Lord President—The probability is that the estate left by the spouses was originally entirely estate of the husband. At all events, as there was admittedly no marriage-contract or settlement of any kind, I think it must be taken that the estate was his jure mariti. What the spouses did was to deal with the entire estate in this way:—It is to go, in the first place, to the survivor in fee; there is no limitation, and failing the survivor there is a substitution in favour of the “nearest in kin of us”—the two spouses—equally. That substitution is effectual, and could not be defeated by either of the two spouses after the death of the other, because it is matter of contract, and the reservation of the power to alter is to both spouses jointly.
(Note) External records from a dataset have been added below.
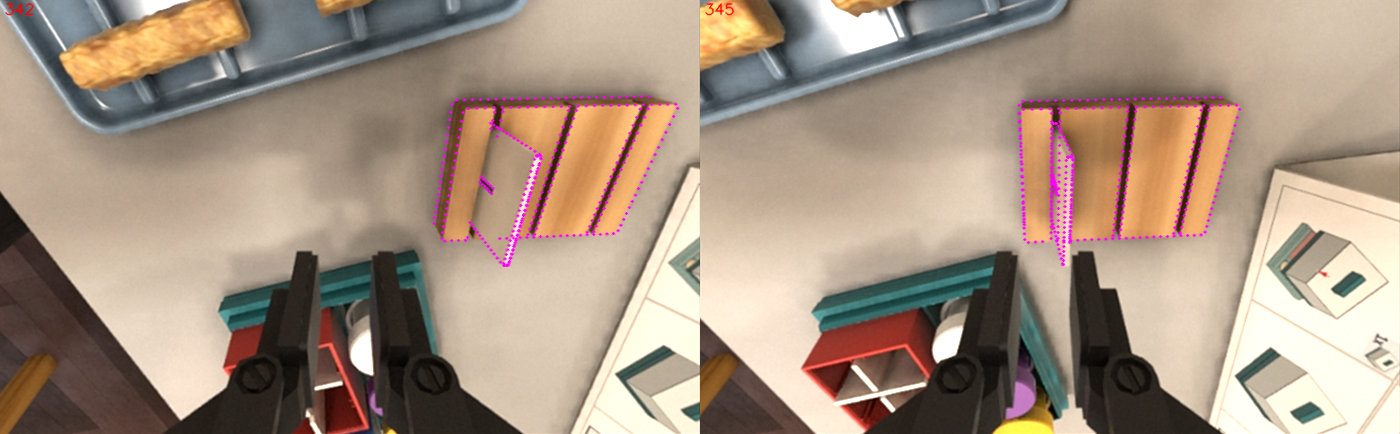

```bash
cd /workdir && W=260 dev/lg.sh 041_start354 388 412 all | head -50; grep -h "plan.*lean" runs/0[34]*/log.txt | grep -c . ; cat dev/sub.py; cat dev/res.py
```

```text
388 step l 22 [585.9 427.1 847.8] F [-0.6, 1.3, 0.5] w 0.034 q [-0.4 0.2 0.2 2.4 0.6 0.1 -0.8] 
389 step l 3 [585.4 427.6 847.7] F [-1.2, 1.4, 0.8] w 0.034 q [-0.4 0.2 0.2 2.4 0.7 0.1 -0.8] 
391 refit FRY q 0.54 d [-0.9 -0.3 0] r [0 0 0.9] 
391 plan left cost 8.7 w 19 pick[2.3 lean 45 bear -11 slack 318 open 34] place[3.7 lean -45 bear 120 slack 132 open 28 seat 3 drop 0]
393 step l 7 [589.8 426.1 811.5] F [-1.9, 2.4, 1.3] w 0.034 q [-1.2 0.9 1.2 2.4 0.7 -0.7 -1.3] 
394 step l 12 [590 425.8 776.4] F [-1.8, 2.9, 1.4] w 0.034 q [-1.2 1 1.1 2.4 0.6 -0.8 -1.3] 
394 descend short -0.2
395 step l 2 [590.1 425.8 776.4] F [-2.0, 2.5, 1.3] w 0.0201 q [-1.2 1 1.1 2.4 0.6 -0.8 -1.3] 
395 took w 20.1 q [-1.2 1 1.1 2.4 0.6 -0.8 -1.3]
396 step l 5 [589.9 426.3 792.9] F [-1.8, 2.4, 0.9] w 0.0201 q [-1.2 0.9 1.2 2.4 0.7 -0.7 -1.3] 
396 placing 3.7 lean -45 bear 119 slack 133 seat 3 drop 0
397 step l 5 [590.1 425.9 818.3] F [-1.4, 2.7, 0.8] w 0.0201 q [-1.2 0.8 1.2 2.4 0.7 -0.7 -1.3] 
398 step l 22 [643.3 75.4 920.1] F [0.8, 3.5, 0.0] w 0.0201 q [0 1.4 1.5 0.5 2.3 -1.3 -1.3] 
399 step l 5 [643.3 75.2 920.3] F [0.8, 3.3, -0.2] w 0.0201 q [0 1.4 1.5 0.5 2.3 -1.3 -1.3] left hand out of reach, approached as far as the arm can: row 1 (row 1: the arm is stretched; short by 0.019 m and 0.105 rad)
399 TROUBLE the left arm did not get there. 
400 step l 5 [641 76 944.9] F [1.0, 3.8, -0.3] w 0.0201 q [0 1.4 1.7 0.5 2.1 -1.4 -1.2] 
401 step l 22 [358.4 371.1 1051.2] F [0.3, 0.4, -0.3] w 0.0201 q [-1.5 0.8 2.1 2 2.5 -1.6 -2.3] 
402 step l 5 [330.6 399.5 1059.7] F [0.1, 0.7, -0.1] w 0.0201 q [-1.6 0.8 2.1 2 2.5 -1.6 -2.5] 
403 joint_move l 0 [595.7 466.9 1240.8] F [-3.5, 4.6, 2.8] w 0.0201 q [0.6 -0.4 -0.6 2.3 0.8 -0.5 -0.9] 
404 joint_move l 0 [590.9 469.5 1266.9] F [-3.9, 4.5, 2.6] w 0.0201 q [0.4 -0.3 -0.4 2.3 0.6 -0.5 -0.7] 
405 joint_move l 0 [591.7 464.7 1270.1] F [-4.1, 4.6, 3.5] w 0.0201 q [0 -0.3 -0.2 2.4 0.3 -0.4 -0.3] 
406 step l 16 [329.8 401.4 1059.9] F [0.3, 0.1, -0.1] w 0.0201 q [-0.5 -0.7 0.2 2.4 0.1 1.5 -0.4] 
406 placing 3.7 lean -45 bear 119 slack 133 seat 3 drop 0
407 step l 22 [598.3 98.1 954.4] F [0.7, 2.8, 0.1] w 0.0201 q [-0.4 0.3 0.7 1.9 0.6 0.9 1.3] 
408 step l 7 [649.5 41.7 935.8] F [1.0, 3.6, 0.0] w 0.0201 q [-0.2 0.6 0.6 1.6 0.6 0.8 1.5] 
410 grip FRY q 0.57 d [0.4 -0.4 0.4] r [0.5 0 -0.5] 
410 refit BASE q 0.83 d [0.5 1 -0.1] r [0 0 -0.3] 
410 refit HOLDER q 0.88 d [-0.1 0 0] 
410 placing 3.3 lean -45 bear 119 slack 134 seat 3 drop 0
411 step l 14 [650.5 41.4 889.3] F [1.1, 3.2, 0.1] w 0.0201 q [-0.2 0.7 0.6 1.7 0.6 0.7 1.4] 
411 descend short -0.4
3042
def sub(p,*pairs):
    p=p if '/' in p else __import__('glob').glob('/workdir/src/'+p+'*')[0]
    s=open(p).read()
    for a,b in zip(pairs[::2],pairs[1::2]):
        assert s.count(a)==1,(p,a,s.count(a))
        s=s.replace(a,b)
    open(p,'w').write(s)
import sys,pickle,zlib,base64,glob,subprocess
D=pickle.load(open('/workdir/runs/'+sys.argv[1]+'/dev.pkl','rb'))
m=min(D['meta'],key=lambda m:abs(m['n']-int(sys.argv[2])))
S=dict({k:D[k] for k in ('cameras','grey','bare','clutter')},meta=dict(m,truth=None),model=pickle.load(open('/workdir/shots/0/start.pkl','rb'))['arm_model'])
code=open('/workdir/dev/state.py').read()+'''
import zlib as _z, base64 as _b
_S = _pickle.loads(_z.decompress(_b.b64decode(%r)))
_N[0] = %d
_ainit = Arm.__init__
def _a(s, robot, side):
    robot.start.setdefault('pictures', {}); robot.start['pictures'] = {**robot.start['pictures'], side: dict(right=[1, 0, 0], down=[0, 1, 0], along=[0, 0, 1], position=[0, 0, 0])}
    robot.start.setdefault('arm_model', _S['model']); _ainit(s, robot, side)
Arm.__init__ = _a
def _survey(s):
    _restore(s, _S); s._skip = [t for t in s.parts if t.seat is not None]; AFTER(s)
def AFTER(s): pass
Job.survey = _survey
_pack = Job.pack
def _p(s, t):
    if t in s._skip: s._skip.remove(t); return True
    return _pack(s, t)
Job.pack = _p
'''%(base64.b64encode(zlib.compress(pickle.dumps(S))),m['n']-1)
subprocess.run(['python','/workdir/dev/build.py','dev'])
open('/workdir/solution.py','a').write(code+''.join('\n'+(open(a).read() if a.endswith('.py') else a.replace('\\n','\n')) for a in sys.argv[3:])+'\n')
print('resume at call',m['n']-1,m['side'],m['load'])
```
The words which we have to construe are “the nearest in kin of us.” Following upon these words are the words “the said David Wilson and Isabel Wood” equally, but I do not see that the

Page: 653

mention of these names makes any difference. I Now, I cannot help thinking that the spouses were dealing with the nearest of kin of the spouses as constituting one class. It is said to be strange that persons wholly unconnected should make a class in a settlement of this kind. But I see nothing startling in that. A husband and wife, with no children of their own, very often look on the nearest relations of the spouses on both sides as having claims upon them, and as being in fact members of their family. It rather appears to me that that is the spirit which we find expressed in this deed—“We will just leave our whole estate to all our next-of-kin, yours as well as mine.” I cannot construe the deed in any other way. And this view—that one class was intended, and an equal division among the members of that class—is supported by the clause nominating an executor. It is quite plain that there was a confusion of ideas. The survivor was to be executor of the predeceasing spouse, and when he died the nearest of kin were to be his or her executor. The cause of this blunder was an attempt to put two sentences into one. What was meant was this—“We nominate and appoint the survivor to be executor of the party predeceasing, and on the death of the survivor we appoint the next-of-kin to be executors.” That is to say, when the last deceasing spouse dies, the executors are to be the next-of-kin of the spouses. That cannot be the next-of-kin of one of the spouses, nor one individual of each class of the next-of-kin. Neither of those constructions will do. So no construction of the expression next-of-kin in that clause will do which excludes the next-of-kin of husband and wife from being executors. But if all the next-of-kin are to come in as executors, that raises a strong presumption in favour of the same construction in the dispositive clause. I think the result is that it is impossible to extract anything in support of the contention that there is to be a division between two sets of next-of-kin who are in no way divided in the deed.

Lords Mure, Shand, and Adam concurred.

The Court answered the question by finding that the nearest in kin of both spouses were to be treated as one class, and that the succession was to be divided equally among the individuals of that class.

Counsel:

Counsel for the First Party— Pearson—Guthrie. Agents— H. & H. Tod, W.S.

Counsel for the Second Parties— Comrie Thomson—A. J. Young. Agents— Welsh & Forbes, S.S.C.